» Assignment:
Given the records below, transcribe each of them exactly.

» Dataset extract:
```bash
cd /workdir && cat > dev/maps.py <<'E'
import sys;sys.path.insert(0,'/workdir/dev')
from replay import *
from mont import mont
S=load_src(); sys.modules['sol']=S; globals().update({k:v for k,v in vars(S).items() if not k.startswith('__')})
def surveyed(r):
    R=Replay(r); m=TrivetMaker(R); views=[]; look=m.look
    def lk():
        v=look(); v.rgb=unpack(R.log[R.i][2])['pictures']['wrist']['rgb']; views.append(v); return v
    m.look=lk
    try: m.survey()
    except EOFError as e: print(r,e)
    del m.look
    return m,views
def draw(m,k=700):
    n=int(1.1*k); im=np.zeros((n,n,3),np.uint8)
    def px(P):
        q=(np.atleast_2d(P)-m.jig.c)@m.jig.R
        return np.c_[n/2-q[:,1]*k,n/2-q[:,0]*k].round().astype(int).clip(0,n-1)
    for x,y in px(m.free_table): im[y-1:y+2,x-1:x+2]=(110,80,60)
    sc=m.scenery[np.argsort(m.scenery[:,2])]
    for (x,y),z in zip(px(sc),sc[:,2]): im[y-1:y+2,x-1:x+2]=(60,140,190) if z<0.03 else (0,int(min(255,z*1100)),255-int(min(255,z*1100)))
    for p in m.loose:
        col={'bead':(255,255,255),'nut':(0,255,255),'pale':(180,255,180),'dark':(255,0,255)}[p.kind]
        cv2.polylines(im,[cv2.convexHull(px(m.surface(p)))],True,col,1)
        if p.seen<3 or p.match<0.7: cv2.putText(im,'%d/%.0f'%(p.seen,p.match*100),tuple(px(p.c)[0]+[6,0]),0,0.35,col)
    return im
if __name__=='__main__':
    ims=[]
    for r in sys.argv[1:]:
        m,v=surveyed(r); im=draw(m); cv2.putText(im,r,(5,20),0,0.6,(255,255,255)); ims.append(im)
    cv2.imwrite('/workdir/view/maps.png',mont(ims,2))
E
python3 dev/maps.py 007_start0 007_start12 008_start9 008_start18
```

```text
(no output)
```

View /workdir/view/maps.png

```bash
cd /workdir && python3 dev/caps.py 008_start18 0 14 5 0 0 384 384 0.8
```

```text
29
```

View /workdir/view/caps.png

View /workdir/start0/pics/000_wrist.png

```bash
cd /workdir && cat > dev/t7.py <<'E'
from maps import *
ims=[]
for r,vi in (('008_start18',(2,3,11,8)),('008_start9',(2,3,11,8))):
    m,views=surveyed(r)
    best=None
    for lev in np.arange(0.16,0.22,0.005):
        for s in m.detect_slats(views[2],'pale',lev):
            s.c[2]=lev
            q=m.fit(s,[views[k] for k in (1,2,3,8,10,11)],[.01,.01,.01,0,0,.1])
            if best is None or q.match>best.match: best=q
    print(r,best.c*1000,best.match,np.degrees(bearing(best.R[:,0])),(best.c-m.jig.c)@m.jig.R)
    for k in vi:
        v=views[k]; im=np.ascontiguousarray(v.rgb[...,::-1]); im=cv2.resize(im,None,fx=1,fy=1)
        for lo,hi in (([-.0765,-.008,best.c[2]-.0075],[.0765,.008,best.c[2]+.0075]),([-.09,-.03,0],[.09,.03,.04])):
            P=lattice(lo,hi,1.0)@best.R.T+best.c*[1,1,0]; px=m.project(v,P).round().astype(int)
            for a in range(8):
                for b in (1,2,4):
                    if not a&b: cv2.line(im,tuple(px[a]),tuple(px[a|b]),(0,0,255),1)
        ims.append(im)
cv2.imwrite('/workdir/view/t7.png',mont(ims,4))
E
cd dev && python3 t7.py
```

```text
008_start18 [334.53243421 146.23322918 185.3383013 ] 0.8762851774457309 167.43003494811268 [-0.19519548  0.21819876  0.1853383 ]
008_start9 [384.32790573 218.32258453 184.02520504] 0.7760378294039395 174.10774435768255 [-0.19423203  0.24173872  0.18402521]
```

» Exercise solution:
```bash
cd /workdir && cat > dev/maps.py <<'E'
import sys;sys.path.insert(0,'/workdir/dev')
from replay import *
from mont import mont
S=load_src(); sys.modules['sol']=S; globals().update({k:v for k,v in vars(S).items() if not k.startswith('__')})
def surveyed(r):
    R=Replay(r); m=TrivetMaker(R); views=[]; look=m.look
    def lk():
        v=look(); v.rgb=unpack(R.log[R.i][2])['pictures']['wrist']['rgb']; views.append(v); return v
    m.look=lk
    try: m.survey()
    except EOFError as e: print(r,e)
    del m.look
    return m,views
def draw(m,k=700):
    n=int(1.1*k); im=np.zeros((n,n,3),np.uint8)
    def px(P):
        q=(np.atleast_2d(P)-m.jig.c)@m.jig.R
        return np.c_[n/2-q[:,1]*k,n/2-q[:,0]*k].round().astype(int).clip(0,n-1)
    for x,y in px(m.free_table): im[y-1:y+2,x-1:x+2]=(110,80,60)
    sc=m.scenery[np.argsort(m.scenery[:,2])]
    for (x,y),z in zip(px(sc),sc[:,2]): im[y-1:y+2,x-1:x+2]=(60,140,190) if z<0.03 else (0,int(min(255,z*1100)),255-int(min(255,z*1100)))
    for p in m.loose:
        col={'bead':(255,255,255),'nut':(0,255,255),'pale':(180,255,180),'dark':(255,0,255)}[p.kind]
        cv2.polylines(im,[cv2.convexHull(px(m.surface(p)))],True,col,1)
        if p.seen<3 or p.match<0.7: cv2.putText(im,'%d/%.0f'%(p.seen,p.match*100),tuple(px(p.c)[0]+[6,0]),0,0.35,col)
    return im
if __name__=='__main__':
    ims=[]
    for r in sys.argv[1:]:
        m,v=surveyed(r); im=draw(m); cv2.putText(im,r,(5,20),0,0.6,(255,255,255)); ims.append(im)
    cv2.imwrite('/workdir/view/maps.png',mont(ims,2))
E
python3 dev/maps.py 007_start0 007_start12 008_start9 008_start18
```

```text
(no output)
```

View /workdir/view/maps.png

```bash
cd /workdir && python3 dev/caps.py 008_start18 0 14 5 0 0 384 384 0.8
```

```text
29
```

View /workdir/view/caps.png

View /workdir/start0/pics/000_wrist.png

```bash
cd /workdir && cat > dev/t7.py <<'E'
from maps import *
ims=[]
for r,vi in (('008_start18',(2,3,11,8)),('008_start9',(2,3,11,8))):
    m,views=surveyed(r)
    best=None
    for lev in np.arange(0.16,0.22,0.005):
        for s in m.detect_slats(views[2],'pale',lev):
            s.c[2]=lev
            q=m.fit(s,[views[k] for k in (1,2,3,8,10,11)],[.01,.01,.01,0,0,.1])
            if best is None or q.match>best.match: best=q
    print(r,best.c*1000,best.match,np.degrees(bearing(best.R[:,0])),(best.c-m.jig.c)@m.jig.R)
    for k in vi:
        v=views[k]; im=np.ascontiguousarray(v.rgb[...,::-1]); im=cv2.resize(im,None,fx=1,fy=1)
        for lo,hi in (([-.0765,-.008,best.c[2]-.0075],[.0765,.008,best.c[2]+.0075]),([-.09,-.03,0],[.09,.03,.04])):
            P=lattice(lo,hi,1.0)@best.R.T+best.c*[1,1,0]; px=m.project(v,P).round().astype(int)
            for a in range(8):
                for b in (1,2,4):
                    if not a&b: cv2.line(im,tuple(px[a]),tuple(px[a|b]),(0,0,255),1)
        ims.append(im)
cv2.imwrite('/workdir/view/t7.png',mont(ims,4))
E
cd dev && python3 t7.py
```

```text
008_start18 [334.53243421 146.23322918 185.3383013 ] 0.8762851774457309 167.43003494811268 [-0.19519548  0.21819876  0.1853383 ]
008_start9 [384.32790573 218.32258453 184.02520504] 0.7760378294039395 174.10774435768255 [-0.19423203  0.24173872  0.18402521]
```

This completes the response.